43rd
Annual Global Media and Communications Conference
Liberty
Global (LBTYA/B/K, LILA/LILAK)
Speaker: CEO
Mike Fries
Tuesday:
12/9/2015
Notes:
- CWC deal rationale for LILA? Transaction in Latin America is a game changer for that part of the world. Not uncommon for deals like this to get announced and people think “ugh, it’s not what I hoped or expected”. Reminder, we think about things in terms of 5 year time frames, creating value over 5 year time frame, and this deal should bring value. We like the region of Latin America which is why we created the tracking stock - “LILA, LILAK”. 2 great assets down there, which are growing high-single digit to low-double-digit EBITDA (VTR and Liberty Puerto Rico). These 2 current assets are “sub scale”. We are trying to find ways to build a platform that has scale. The CWC deal brings that scale needed. They are the #1 fixed/broadband provider in 7 out of 18 countries. They have a massive sub-sea cable business that feeds those markets as well as our markets. They are heavily invested in mobile. Together, the CWC business with Liberty (LILA/K) gives us the scale and opportunity for growth. Think it will be low double-digit EBITDA growth. We have audited synergies of $125m on top of $145m of one-off capital expenditure synergies. By the way, there are two levels of synergy we can’t talk about. We’d like to but, but that’s how the U.K. works. Think the total synergy story is really attractive.
- Why finance it this way – use Liberty Global shares and not LILA/K? It was a negotiated transaction. The seller was a UK seller. To get it done of this size they wanted something larger, the LBTYA/K shares. The LILA/K tracking stock doesn’t have a very long trading history, and not a very good one thus far. We didn’t like to use it at that price, either. So used LILA stock minimally for the deal. Will have the CWC company as part of the larger company first, will help get the synergies done this way and much easier. LILA has two great assets in the Latin America region that do $450m of EBITDA and manage them with 4 people. CWC has 250 people and it about twice the size. Think running it as consolidated business, then how to spin it in the future, is the right move. Think it will be very value accretive.

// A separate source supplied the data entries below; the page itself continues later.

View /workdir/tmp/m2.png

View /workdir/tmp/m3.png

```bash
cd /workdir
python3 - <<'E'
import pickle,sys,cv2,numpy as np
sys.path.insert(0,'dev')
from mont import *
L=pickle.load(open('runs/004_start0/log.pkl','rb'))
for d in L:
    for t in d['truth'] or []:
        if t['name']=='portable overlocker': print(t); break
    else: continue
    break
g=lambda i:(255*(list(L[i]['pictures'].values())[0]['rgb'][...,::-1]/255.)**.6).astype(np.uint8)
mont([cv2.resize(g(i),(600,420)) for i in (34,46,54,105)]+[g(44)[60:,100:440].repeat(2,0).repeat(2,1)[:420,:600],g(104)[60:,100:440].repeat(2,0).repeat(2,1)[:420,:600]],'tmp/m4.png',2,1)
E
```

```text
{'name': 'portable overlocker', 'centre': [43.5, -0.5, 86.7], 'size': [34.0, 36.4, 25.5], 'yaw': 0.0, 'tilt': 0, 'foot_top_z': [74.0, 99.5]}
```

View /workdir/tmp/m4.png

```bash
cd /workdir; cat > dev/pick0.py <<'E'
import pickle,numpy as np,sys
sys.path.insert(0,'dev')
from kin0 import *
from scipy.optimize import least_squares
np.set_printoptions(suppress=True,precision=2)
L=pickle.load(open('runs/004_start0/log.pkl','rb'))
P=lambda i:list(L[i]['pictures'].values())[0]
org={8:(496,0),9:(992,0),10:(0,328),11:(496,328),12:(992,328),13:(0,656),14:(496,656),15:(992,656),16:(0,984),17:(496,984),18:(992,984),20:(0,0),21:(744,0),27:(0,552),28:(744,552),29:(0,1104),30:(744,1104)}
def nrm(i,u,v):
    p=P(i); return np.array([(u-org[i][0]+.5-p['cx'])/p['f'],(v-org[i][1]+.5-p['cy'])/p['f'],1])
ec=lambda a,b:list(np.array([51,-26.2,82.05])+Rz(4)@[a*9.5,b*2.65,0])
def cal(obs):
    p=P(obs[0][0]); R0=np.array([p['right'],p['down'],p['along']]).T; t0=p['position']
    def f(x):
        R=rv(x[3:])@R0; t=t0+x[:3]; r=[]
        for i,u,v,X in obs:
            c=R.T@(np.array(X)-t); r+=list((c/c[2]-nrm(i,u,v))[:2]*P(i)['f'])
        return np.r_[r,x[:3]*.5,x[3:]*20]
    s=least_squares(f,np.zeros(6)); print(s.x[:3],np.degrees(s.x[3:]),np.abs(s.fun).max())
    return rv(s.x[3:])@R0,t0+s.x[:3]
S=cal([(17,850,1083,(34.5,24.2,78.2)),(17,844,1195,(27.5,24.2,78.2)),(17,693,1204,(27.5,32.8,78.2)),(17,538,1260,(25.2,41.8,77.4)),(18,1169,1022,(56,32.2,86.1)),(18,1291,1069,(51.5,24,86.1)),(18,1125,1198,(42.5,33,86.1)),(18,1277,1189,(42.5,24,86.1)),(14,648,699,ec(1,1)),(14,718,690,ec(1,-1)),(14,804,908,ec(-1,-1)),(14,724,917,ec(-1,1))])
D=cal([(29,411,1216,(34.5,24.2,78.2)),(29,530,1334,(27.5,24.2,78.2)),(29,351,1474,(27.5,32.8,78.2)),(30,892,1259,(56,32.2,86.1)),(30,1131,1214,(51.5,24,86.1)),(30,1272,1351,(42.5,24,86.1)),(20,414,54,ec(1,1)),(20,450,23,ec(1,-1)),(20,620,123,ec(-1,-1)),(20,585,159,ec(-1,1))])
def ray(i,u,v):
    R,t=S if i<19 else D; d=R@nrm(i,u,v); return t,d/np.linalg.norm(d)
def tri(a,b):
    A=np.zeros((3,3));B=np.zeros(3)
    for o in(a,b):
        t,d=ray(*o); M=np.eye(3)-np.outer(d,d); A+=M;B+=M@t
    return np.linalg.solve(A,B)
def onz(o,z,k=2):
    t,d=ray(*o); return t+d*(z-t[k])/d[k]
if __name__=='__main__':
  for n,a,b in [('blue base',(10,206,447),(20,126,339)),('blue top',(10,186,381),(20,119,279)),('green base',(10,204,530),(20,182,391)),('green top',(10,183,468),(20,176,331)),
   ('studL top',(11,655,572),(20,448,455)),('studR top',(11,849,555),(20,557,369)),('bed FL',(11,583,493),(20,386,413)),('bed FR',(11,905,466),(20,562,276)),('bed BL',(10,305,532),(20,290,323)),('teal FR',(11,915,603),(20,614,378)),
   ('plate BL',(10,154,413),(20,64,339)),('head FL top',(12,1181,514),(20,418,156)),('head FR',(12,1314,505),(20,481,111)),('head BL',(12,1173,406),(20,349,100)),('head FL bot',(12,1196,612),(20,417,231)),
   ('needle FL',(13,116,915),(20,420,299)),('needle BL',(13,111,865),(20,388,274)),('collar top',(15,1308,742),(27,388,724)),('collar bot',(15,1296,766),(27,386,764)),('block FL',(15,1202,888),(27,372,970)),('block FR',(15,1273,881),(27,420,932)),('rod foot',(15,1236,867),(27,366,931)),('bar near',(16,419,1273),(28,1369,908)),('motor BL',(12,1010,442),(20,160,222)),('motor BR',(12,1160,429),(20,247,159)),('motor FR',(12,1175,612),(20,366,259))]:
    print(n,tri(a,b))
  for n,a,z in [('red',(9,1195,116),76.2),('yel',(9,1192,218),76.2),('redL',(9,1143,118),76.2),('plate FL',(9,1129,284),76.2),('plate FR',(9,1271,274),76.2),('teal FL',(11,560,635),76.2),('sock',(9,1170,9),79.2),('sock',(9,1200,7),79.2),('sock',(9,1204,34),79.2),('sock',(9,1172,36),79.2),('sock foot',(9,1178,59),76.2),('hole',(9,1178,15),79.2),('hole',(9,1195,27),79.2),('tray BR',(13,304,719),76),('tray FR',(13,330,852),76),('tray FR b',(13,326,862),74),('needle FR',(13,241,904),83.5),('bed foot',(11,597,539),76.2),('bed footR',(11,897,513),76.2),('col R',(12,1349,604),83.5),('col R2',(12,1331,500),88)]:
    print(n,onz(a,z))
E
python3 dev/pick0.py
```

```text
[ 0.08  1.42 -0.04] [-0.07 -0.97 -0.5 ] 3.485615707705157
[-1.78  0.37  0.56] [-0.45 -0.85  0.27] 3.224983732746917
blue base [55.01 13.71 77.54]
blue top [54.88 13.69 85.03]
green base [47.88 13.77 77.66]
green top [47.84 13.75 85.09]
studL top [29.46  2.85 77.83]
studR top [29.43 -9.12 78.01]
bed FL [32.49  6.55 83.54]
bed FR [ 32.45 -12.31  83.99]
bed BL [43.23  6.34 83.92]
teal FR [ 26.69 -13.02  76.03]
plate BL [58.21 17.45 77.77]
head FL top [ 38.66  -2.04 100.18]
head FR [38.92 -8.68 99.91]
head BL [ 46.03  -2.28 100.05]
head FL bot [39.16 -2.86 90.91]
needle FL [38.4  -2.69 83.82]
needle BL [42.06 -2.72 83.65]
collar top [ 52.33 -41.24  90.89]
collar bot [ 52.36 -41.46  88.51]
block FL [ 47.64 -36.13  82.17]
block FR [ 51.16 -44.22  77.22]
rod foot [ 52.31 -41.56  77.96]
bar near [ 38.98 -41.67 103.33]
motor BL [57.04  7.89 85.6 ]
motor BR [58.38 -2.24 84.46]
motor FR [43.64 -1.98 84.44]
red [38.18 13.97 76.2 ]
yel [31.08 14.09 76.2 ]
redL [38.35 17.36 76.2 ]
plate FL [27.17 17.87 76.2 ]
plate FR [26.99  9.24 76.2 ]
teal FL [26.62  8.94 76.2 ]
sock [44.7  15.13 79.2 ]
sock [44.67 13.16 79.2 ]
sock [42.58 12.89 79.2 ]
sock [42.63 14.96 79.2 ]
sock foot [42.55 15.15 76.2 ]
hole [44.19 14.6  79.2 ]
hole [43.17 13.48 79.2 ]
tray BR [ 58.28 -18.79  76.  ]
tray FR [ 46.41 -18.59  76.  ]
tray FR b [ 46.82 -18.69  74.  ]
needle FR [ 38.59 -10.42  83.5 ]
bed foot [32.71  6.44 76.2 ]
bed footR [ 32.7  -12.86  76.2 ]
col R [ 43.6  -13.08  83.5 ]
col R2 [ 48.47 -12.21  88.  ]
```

- Spin-off? Not committed to it yet, once it becomes more stabilized, will look at it then.
- Have been spending a lot of time on the “Liberty 3.0”. It has been over a year that has been working on. It is a fundamental change in how we manage the top line as well as operating costs. Today, we are a mid-single digit grower for EBITDA, believe we can be a high-single digit grower over next few years. It won’t be straight line but CAGR. There are: (1) revenue reasons, such as new-build opportunity, 10-12 million homes, 50 million home platform today. Not all in the next 3 years but a good portion of them in next 3 years. On average, newbuild generated about 25-30% of net adds. Believe that number goes to 50-60% while we grow the market share of existing footprint. (2) pricing. Have done a good job historically on pricing, believe much better today, though. Will continue to drive pricing on 27m home platform. (3) B2B and mobile; working on SoHo and mobile, currently underpenetrated in B2B and small business, just getting started in mobile. About 20% of revenue now, will grow. Will eventually grow above the residential business in terms of absolute dollars. Customers, revenue and growth are focuses. About 60% of the upside we see from that mid-single digit to that high-single digit comes from revenue drivers, other 40% have said publicly is about 1 billion Euro synergy/efficiency between today’s op-ex base and three years’ time. That doesn’t mean normal pace goes up a billion less; thus op-ex stays relatively flat over next 3 years. This comes from procurement, centralized IT (just did this across all markets), working on call centers.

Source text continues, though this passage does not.